Tuesday, May 30, 2006

First Impressions of Berlin

The journey down from Copenhagen: I’ve never before been on a train that then got onto a ferry, although I’ve heard of such things. They used to have one in Northern Michigan, connecting the two peninsulas, before a) they built the Mackinaw Bridge and b) trains became so monstrously declassé in the midwest. I mean, honestly, who takes a train these days? Gas is so much cheaper! Anyways, in this picture you can see how the train was loaded onto the car deck of the ferry:



I didn’t understand, when I bought the train ticket, that this would be the case; but I was overjoyed to get to ride a boat as well as a train. We sailed from Rodby Havn, Denmark, to Puttgarden, Germany, across the strait that separates the Kieler Bay (which, in the west, washes the shores of Schleswig-Holstein, the disputed German/Denmark land border) from the Mecklenburger Bay (which gives onto the Baltic Sea). Both bays are vast, and you can’t see to the other end. The boat was vast, too (only a member of the Runions family could tell me the specific dimensions):



From Puttgarden the train went on to Hamburg and then I transferred to the ICE, the inter-city express, which whisked me off to Berlin at some alarming speed and was a remarkably smooth and pleasant ride. Now, this is my first ever trip to Berlin. I find it a little strange that I’ve waited until I’m this old to get here; I started studying the language on my own back in 1990, first came to Germany in 1996, and have been working closely with German operas all this time—but for whatever reason I haven’t spent a whole lot of time travelling here. There is a reason; it’s hard to put into words, but I’ll try. I noticed yesterday, when I got here, I was a little nervous. I’m guessing I’ll grow more comfortable being in Germany over the course of the next week; but at first, it was tough for me to relax and be at ease. An unusual experience, not one I’ve often had travelling (except when visiting certain parts of the Midwest!) Richard Wagner, who spent most of his life on the run, certainly had this kind of experience all the time. You can hear it in his music, here was a man who was never comfortable in his own skin. And there’s something about his country—this vast, dense, incredibly complicated place—which confuses me as well.
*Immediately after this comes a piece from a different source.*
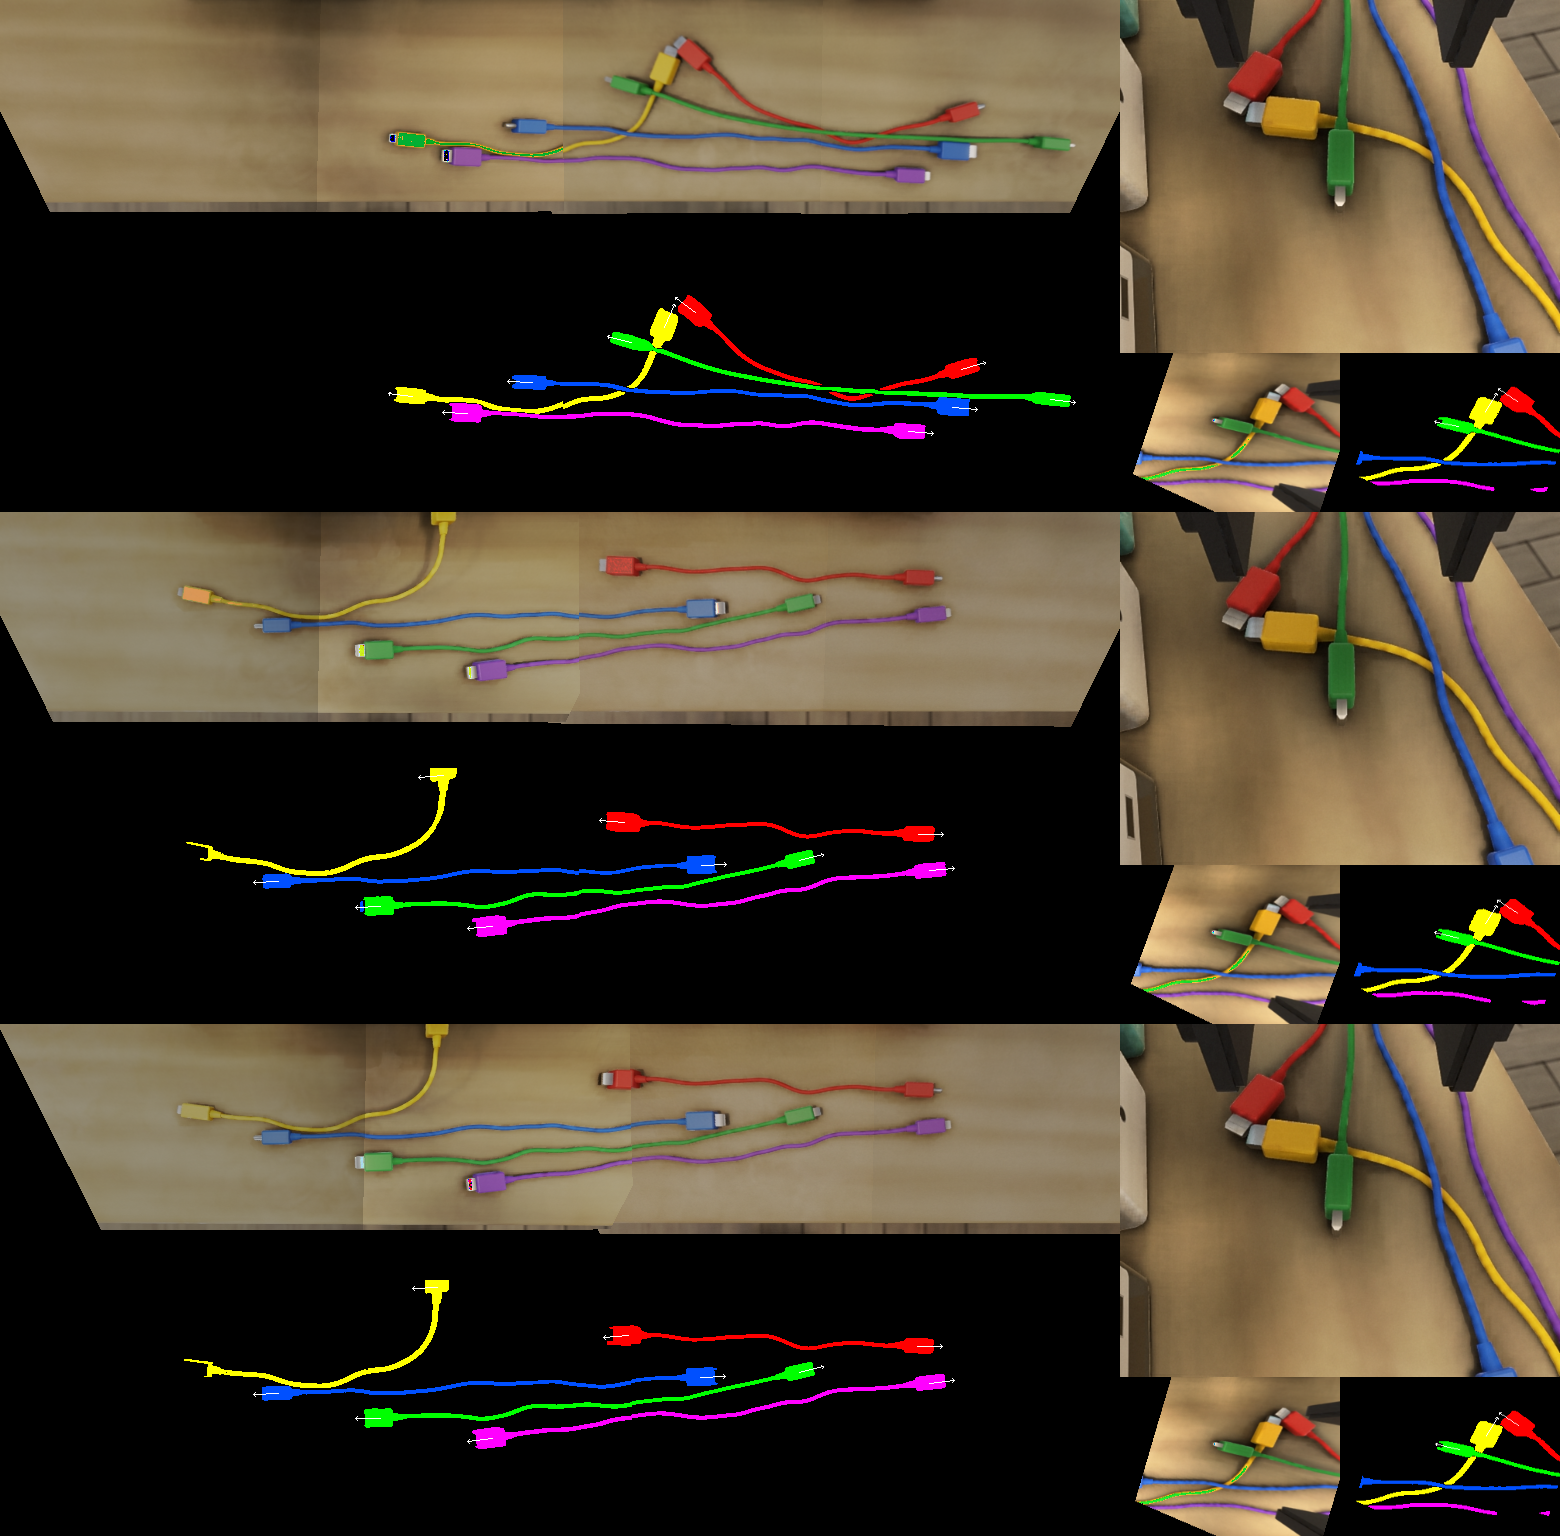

The following picture may help give you a little sense of what’s confusing about Berlin:




That’s the steeple of Mary’s Church flush with the Television Tower, not far from Alexanderplatz. And that’s the first thing you notice about Berlin, as a visitor: you’re conscious of the past, all the rich history of this part of the world; and all the energy of the people is currently directed toward the future; and where, pray tell, is the present? There’s an elephant on the table, it can be tough to see in the city but everyone at all times must be conscious of it—the gap between past and future, that immediate past in which the city was obliterated. It’s weird, this is the first time I’ve ever been to a big European city which reminds me of an American city—big wide streets, lots of cars everywhere, everything spread out, parking lots. The reason is not because the Germans like cars so much; it’s because most of this city, like most American cities, dates from after 1945. (To be fair, much of the City of London was also obliterated during the war, and it’s tough to get a sense of the history from simply wandering about there as well.)

The other reason I’m nervous, I’m sure, is because my ability to speak what Mark Twain once called "the awful German language" has grown quite weak—the last time I wrote a translation of a German opera was a couple of years ago (Ariadne or Lohengrin, I don’t remember which I wrote first) and this is a city and a country with the deepest respect for the German language, as this sculpture outside Humboldt Universität attests:



So yeah, we’ll see how we do with that! Two more examples of this Germany past/future kind of thing from last night’s brisk tour of the city: I stopped for some food in the Noodle Cafe, a Wagamama-style restaurant with tasty Asian-fusion cuisine. The flirty waiter mistook me for a food critic, with my notepad and nosy questions about the place, an error I was keen to exploit since it meant I got to try more of the really interesting menu.



This Noodle Café is situated in the Radisson SAS hotel on Unter den Linden, near the Deutsche Staatsoper, and upstairs there’s another pan-fusion restaurant, hEAT, which looked plenty interesting as well—world cuisine, each region’s food prepared as would be traditional in that region instead of the jumble we sometimes get in our multicultural fast-food restaurants. The Radisson itself is absurd, with a central atrium built around an enormous fish tank. The lighting wasn’t great but this picture gives you an idea: that’s a vast aquarium above the check-in desks, and from each of the rooms on each of the levels you can gaze across to see what the fish are up to:



Outside the Radisson you cross the river Spree, and, on the other side, step into the past: the Berlin Dom, the main cathedral, which houses lots of random musical and cultural events, and obviously belongs architecturally to the pre-war Germany, instead of the Radisson’s futurism.



So I’m off now to the new Deutsches Historik Museum to try even harder to wrap my brain around the weirdness which is this great country.

1 Comments:

At 4:30 PM, Blogger davidhek said...

i enjoy reading your blog. keep on rocking the free world!!!